“The arabica prices, when they were at their maximum, they
were not driven by coffee fundamentals. They were driven by investment
speculation in commodities.” - Per Harkjaer, United Coffee’s CEO.
By Isis Almeida
April 26, 2012
Coffee will trade at about $1.80 a
pound until the end of 2012, a drop of 42 percent from a 14-year high last
year, according to United Coffee, a private-label coffee maker and supplier to McDonald’s
Corp. (MCD).
Prices are likely to be $1.80 to
$1.90 a pound until the end of the year, said Per Harkjaer, United Coffee’s
chief executive officer. Arabica coffee climbed to $3.089 in New York on May 3,
the highest since 1997, as rains cut output in Colombia, the second-biggest
grower of the variety, and the crop in top global producer Brazil entered the
lower-yielding half of a two-year cycle, reducing production.
“The arabica prices, when they were
at their maximum, they were not driven by coffee fundamentals,” Harkjaer, who
is based in Geneva, said in an interview yesterday in London. “They were driven
by investment speculation in commodities.”
Hedge funds and other large
speculators held last year’s biggest net-long position, or bets on higher
prices, in the week ended Jan. 14, data from the U.S. Commodity Futures Trading
Commission show. Investors are currently net-short, or betting on lower prices,
by the most since January 2009. Arabica coffee slid 20 percent in the first
quarter, the biggest decline since 2000.
The price of robusta beans, traded
in London, may fall by 5 percent to 10 percent by the end of the year as
supplies increase, Harkjaer said. Robusta coffee prices have climbed 12 percent
so far this year as farmers in Vietnam, the biggest producer of the variety,
held back beans hoping for better prices.
Robusta Demand
“The firmness now in robusta prices
is more supply than demand driven,” Harkjaer said. “I don’t think the robusta
price is because of increased demand. If it was demand driven, the peak would
have come much earlier, when arabica was at $3 a pound.”
Vietnamese farmers are holding 20
percent to 25 percent of the current crop, according to Volcafe, the coffee
unit of ED&F Man Holdings Ltd. The nation will harvest a record 22.1
million bags in the 2011-12 season, the Winterthur, Switzerland-based trader
estimates. A bag of coffee weighs 60 kilograms (132 pounds).
Coffee demand in Europe will be
stable this year, as a move to single-serving portions reduces waste, Harkjaer
said. Globally, consumption will be driven by developing countries, especially
Brazil, he added.
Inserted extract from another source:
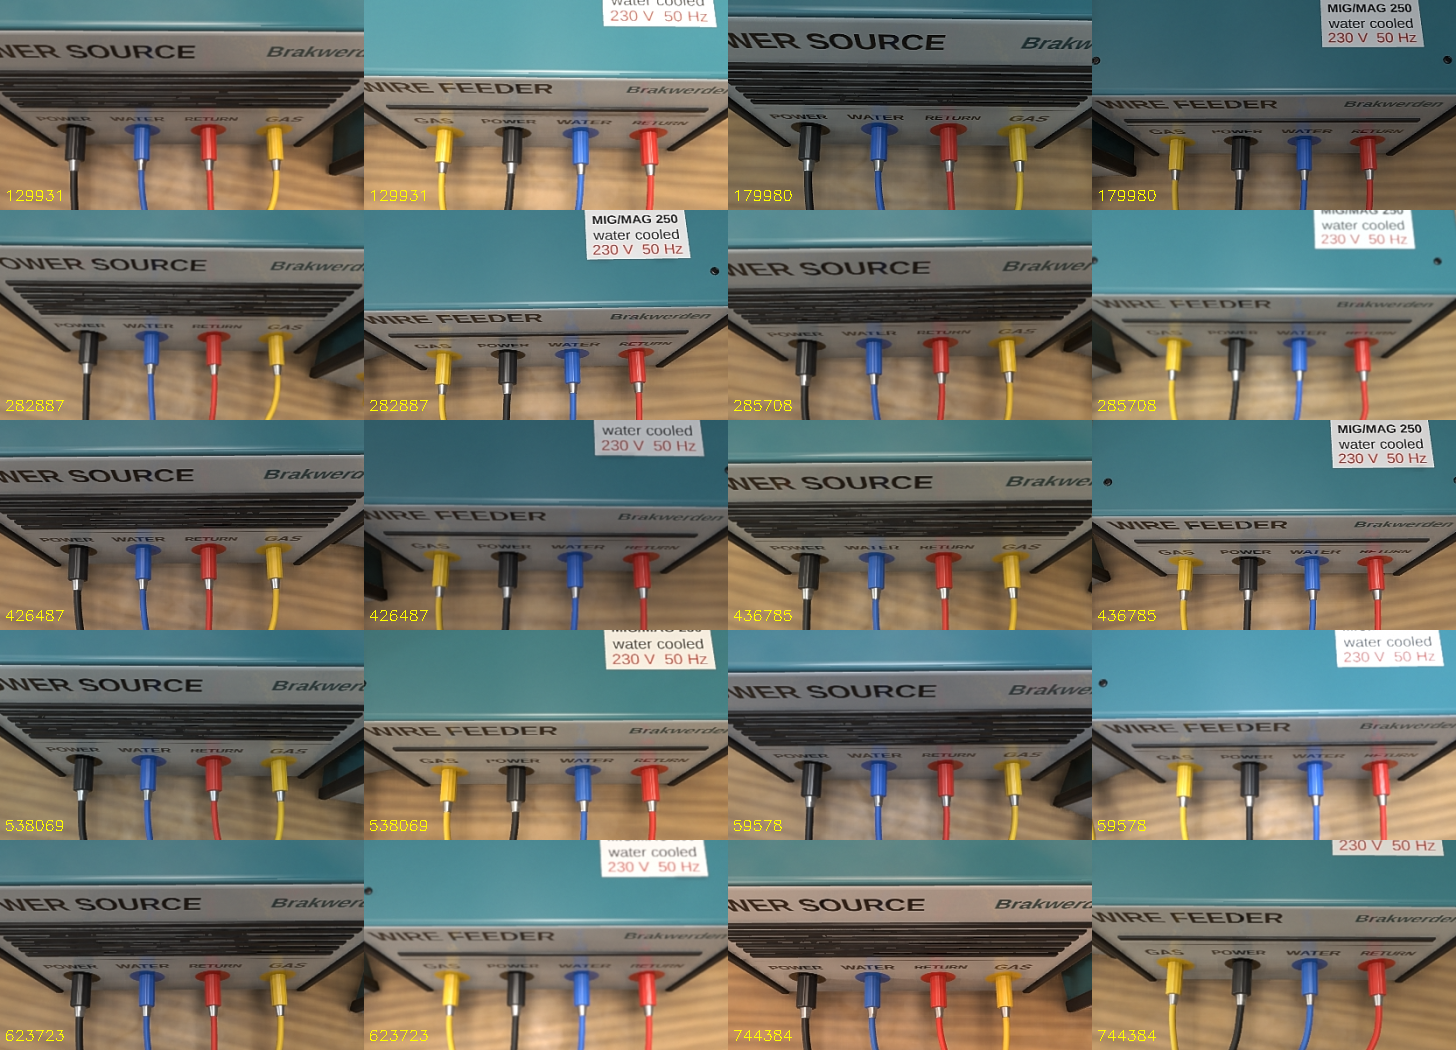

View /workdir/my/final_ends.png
The South American nation could overtake the U.S. as the
world’s biggest coffee drinker in five years, according to Rabobank
International.
“When I grew up it was a big thermos
on the table and half always went to waste,” Harkjaer said. “If you use
Nespresso, for instance, you produce one cup at a time.”
Driving Demand
While China isn’t yet driving coffee
demand, the Asian country may at “some point” become more important as
consumption increases due to the expansion of coffee shops there, he said. Starbucks
Corp. (SBUX) plans a bigger push into smaller cities in China as the world’s
largest coffee-shop operator triples stores in the country that will become its
second- biggest market by 2014.
“We’ve just been bought by a
Japanese company and Japan was traditionally a tea country,” Harkjaer said.
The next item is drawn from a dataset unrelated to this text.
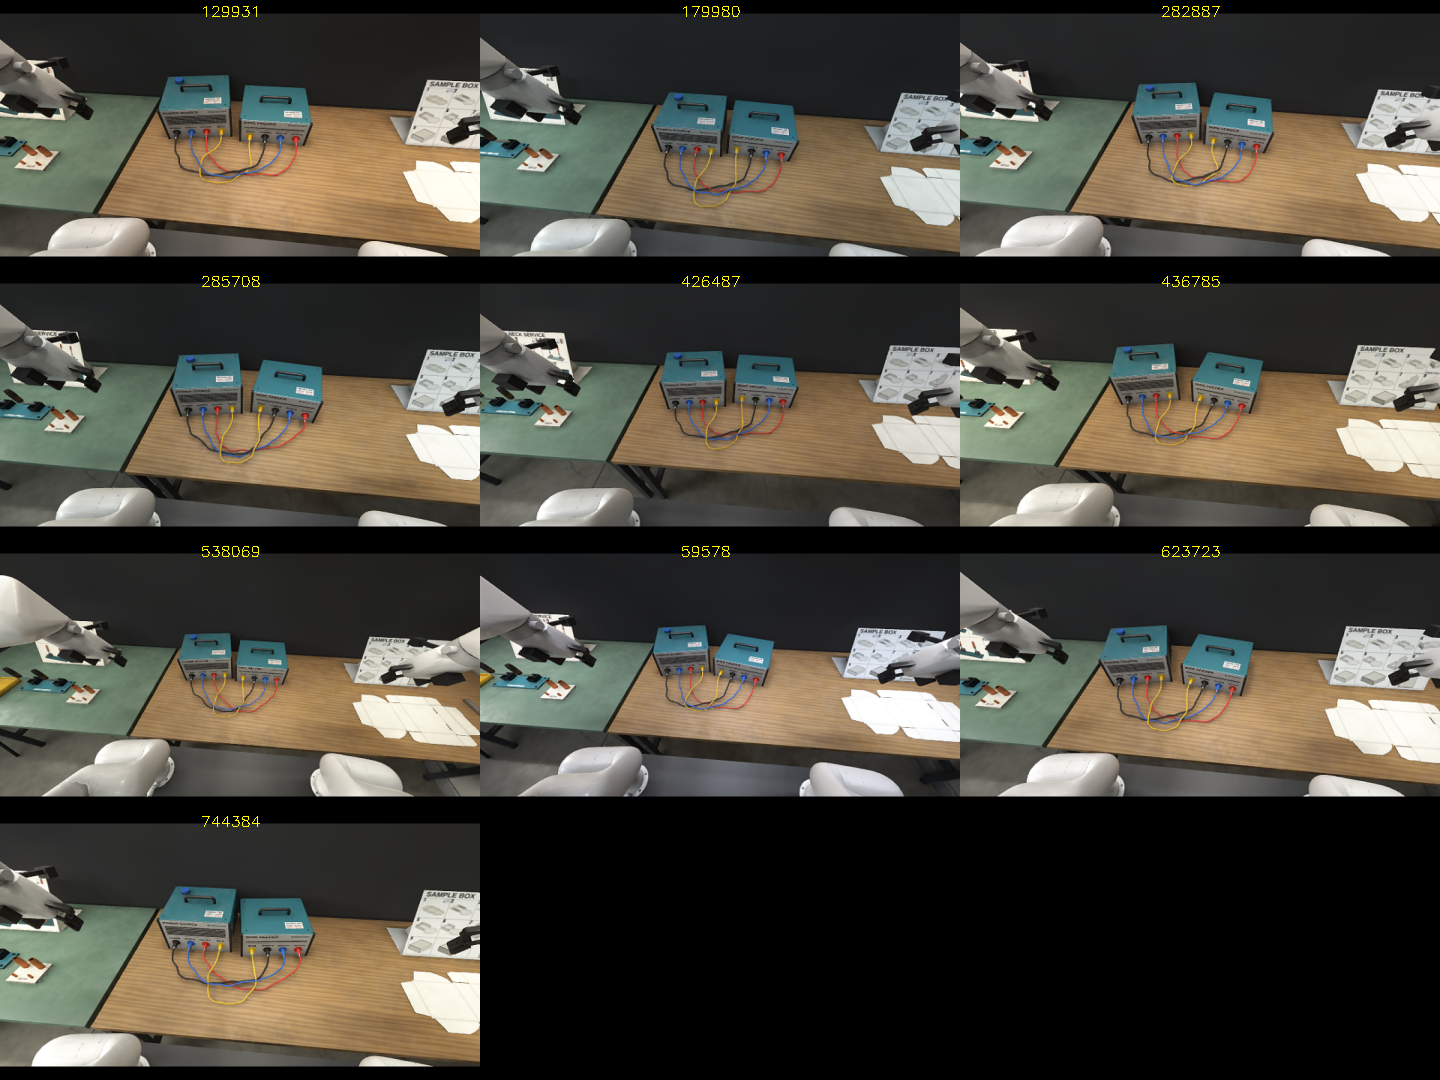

“Demand there has been driven by the coffee companies,” he said, adding that
the same move would happen in China.
Kobe, Japan-based UCC Holdings Co.
said this week it will buy Geneva-based United Coffee for about 50 billion yen
($614 million), in the biggest acquisition the Japanese coffee maker has made
so far. The purchase will enable UCC to enter Europe for the first time.
Coffee Sales
United Coffee’s sales grew by 5
percent to 62,000 metric tons last year and an increase of another 5 percent is
forecast for this year, Harkjaer said. The company, which sources more than 50
percent of its beans from Brazil and Vietnam, supplies coffee to U.K. retailers
Tesco Plc. (TSCO) and Waitrose Ltd., as well as McDonald’s in the U.K., Ireland
and countries in Eastern Europe, he said.
“A lot of our growth comes from what
we call out-of-home, which is non-retail, so these are things like McDonald’s,”
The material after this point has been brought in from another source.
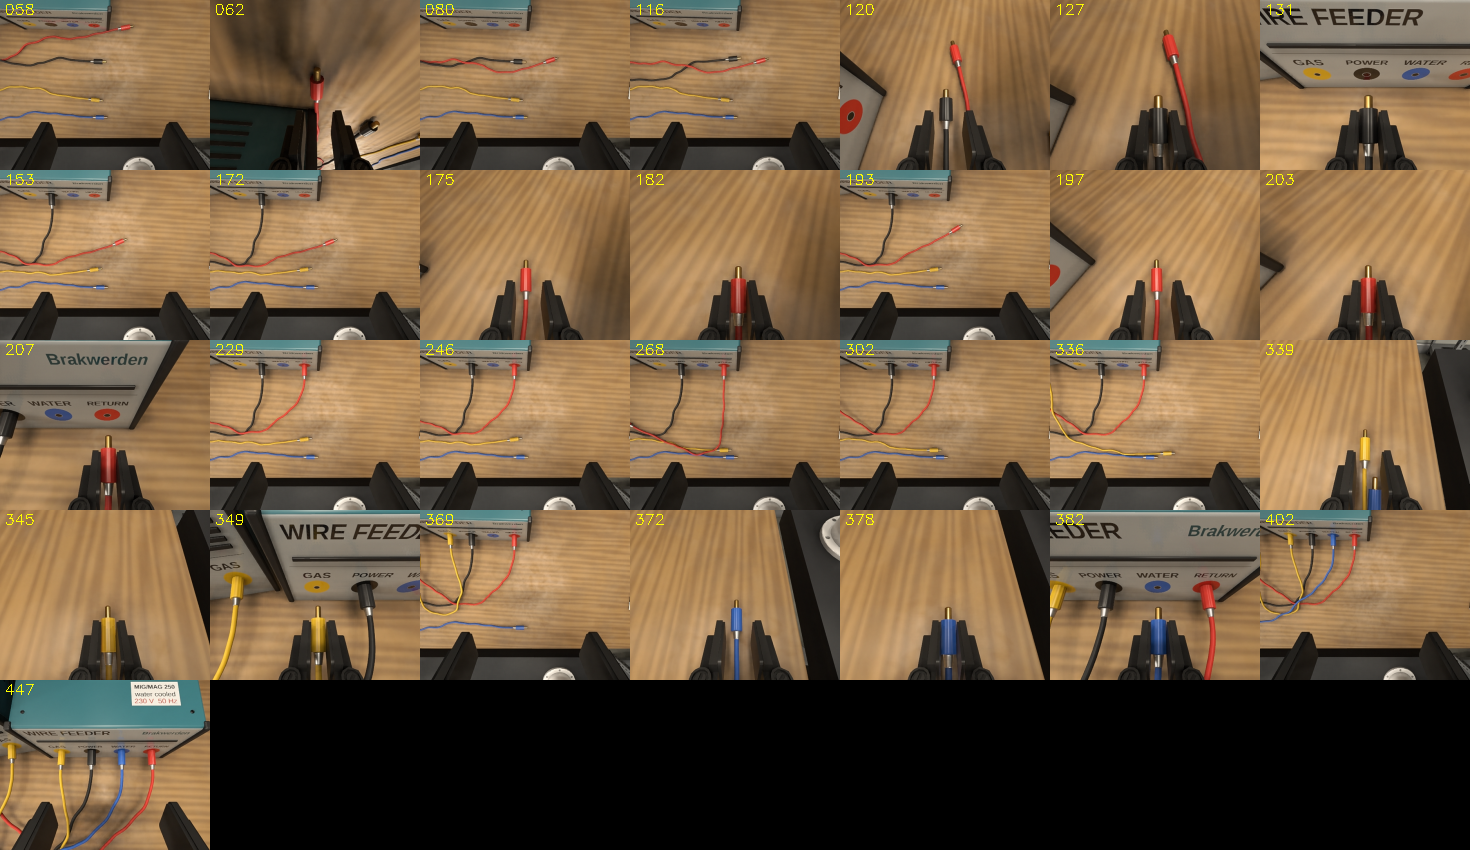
he said, without providing a figure for how much coffee the company supplies to
the world’s largest restaurant chain.
Coffee prices will remain high and
volatile in the “long- term” as demand continues to increase, he said. The
industry is likely to see “big consolidation” in the next five to 10 years as
it becomes more difficult for small companies to manage price swings and to
negotiate rates with large buyers, he added.
Arabica coffee is grown mainly in
Latin America and favoured for specialty drinks such as those made by
Starbucks. Robusta beans, used in instant coffee and espresso, are harvested
mostly in Asia and parts of Africa.
Arabica coffee for July delivery
traded at $1.7695 a pound on ICE Futures U.S. in New York by 9:32 London time.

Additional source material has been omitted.